In 1993 Banks moved to America for a year, then commuted back and forth for another two. She has only just given up her house in Los Angeles. She went because: "I was exhausted by coming up with my own ideas. I was commissioned to do a series for Channel 4 which I wrote and they then didn't want to make. I just thought, what do I do now? I haven't got another idea, and I'm not perceived as an actress who anybody would ask to be in anything. Somebody in America phoned me up and said, 'I've seen your tape, I think you should do a show over here.' It was the first time anyone had ever done that. I said, 'I'm going on holiday.' She said, 'Can I send this tape out?' I said, 'Yeah, do what you like.' And I got back two weeks later and she said, 'NBC are flying you out in 10 days and are interested in making a deal with you'."

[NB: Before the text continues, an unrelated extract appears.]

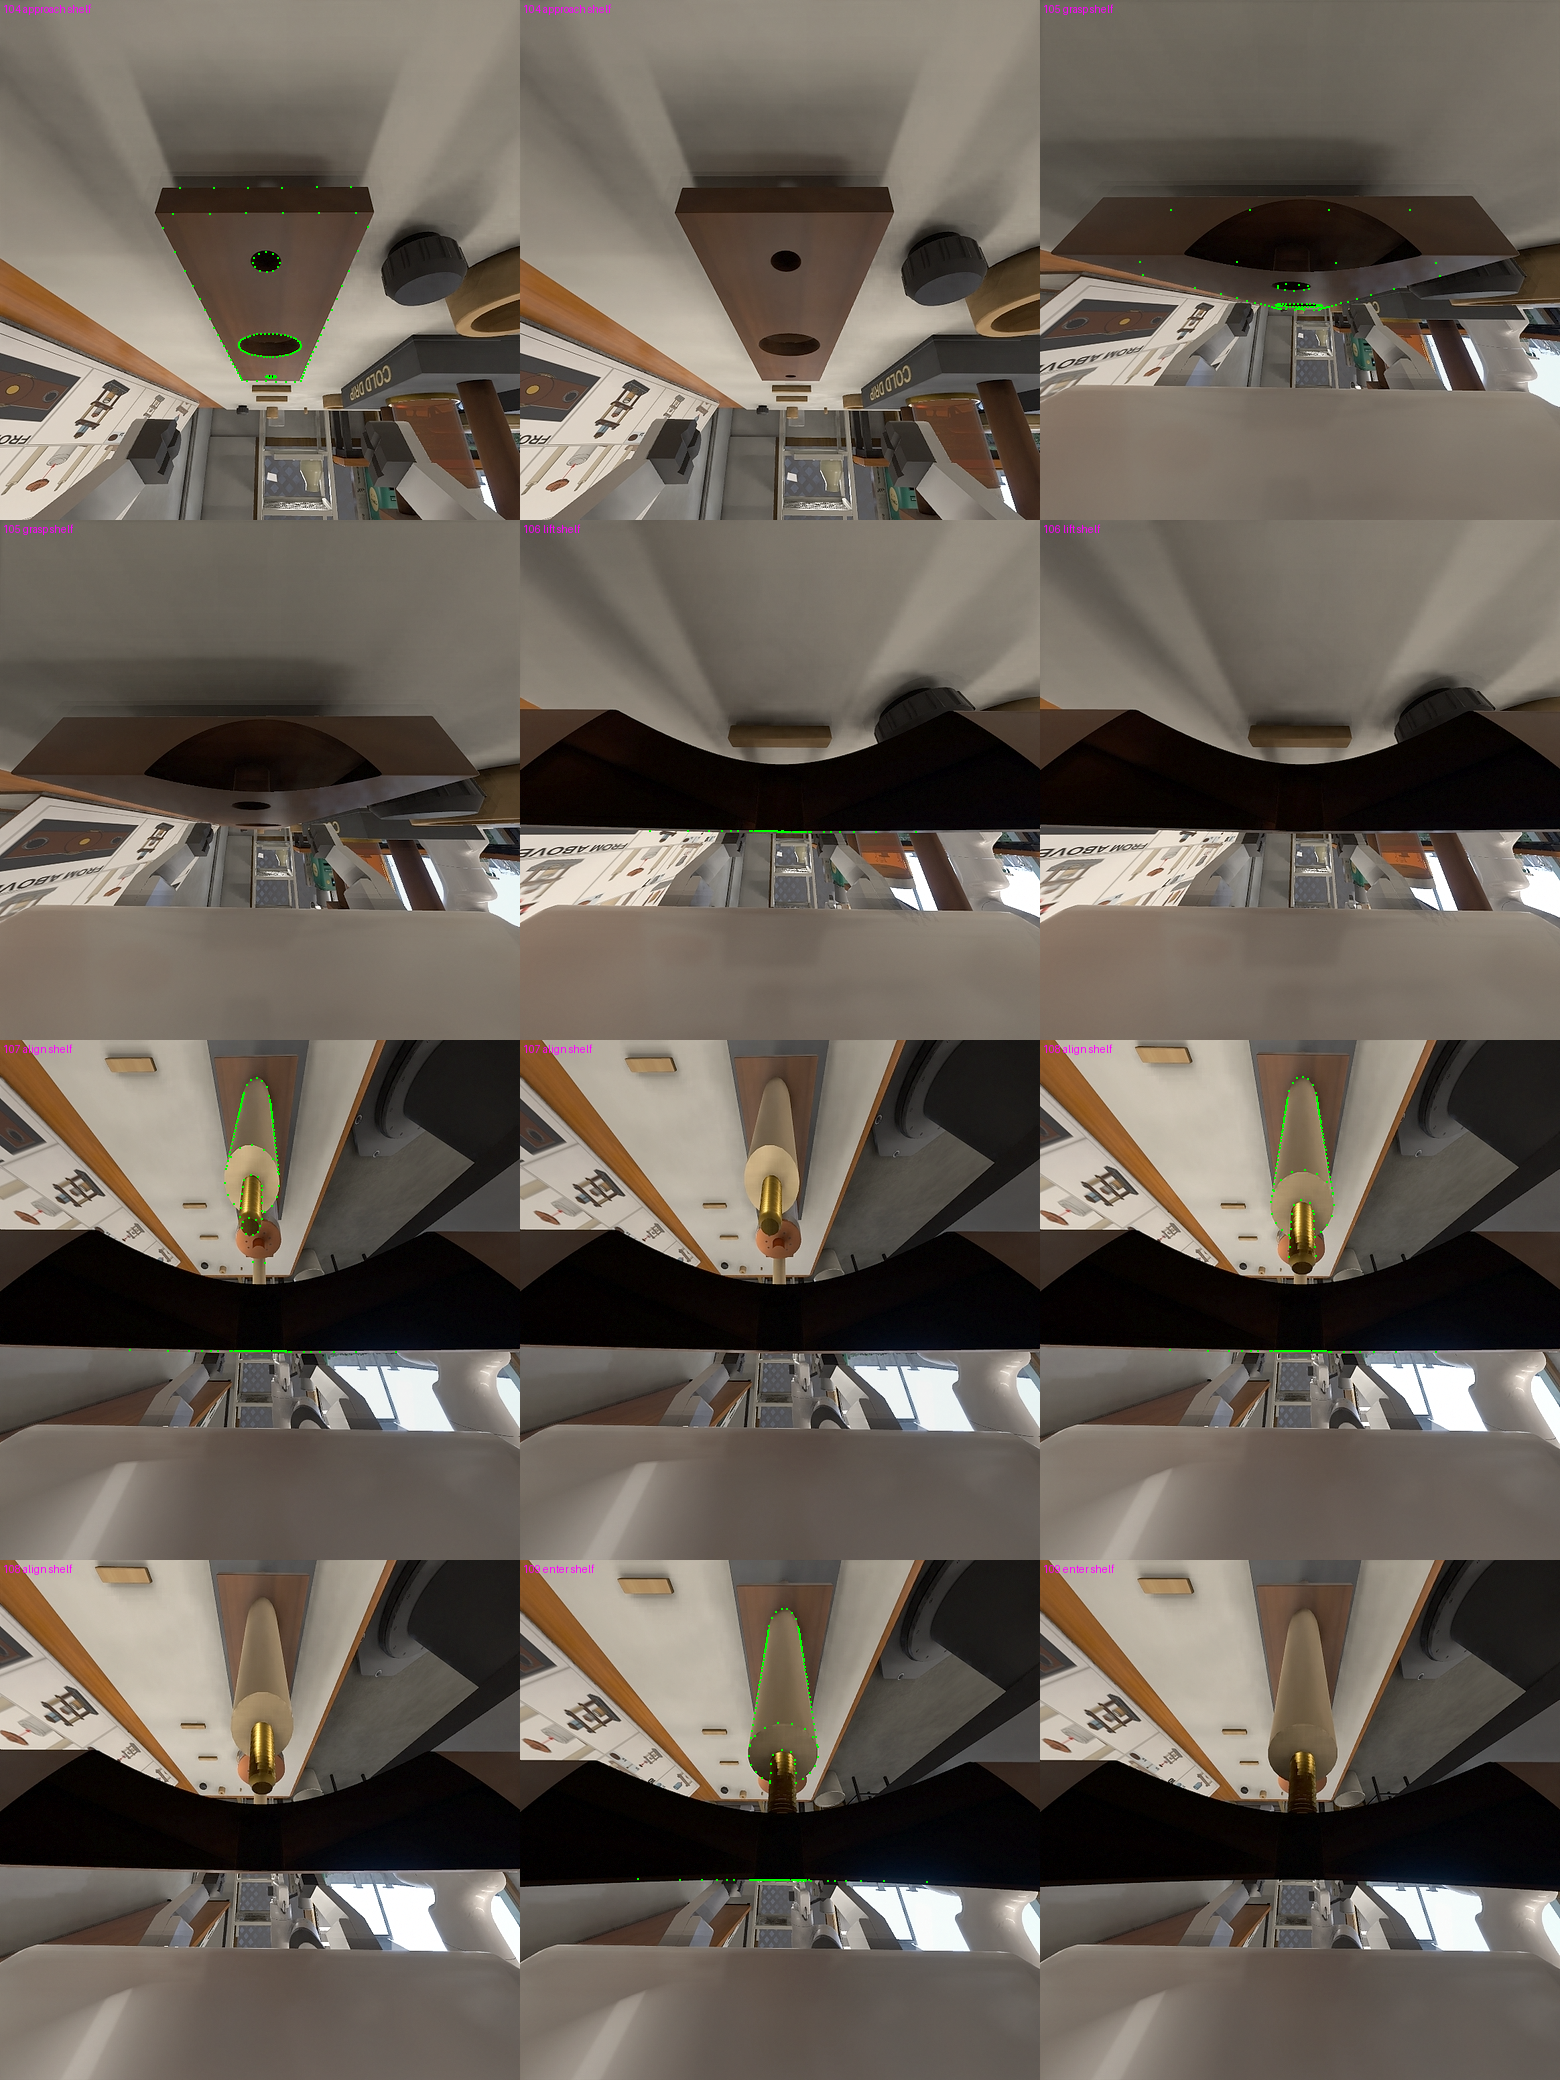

The show never got beyond the pilot stage. NBC wanted her to write a show for herself as a young mother or a nanny, "and I just don't know how to do that". Instead she played a lot of young mothers on Saturday Night Live, worked for a comedy channel, Comedy Central, and made an improvised film with Spinal Tap's Christopher Guest. She also brought back some useful lessons on how to launch a daily talk show. "It taught me that what we could do on tiny resources was to be very well organised. I created a system where we wrote scripts two weeks in advance and then we updated on the day. We were never scrabbling around thinking, what's Jack going to say today? That was very much my domain. I felt proud of it when it came out, and I'm not given to feeling proud of anything."

There are few other comedians who have such a wide spread of roles behind and in front of the camera, and none of them are female. "People need to laugh," she says, "but I'm not one of those people who needs to make the world laugh. It's not vocational for me. It's not the only thing I could do or always desperately needed to do."

'The Morwenna Banks Show', C5, 24 Feb.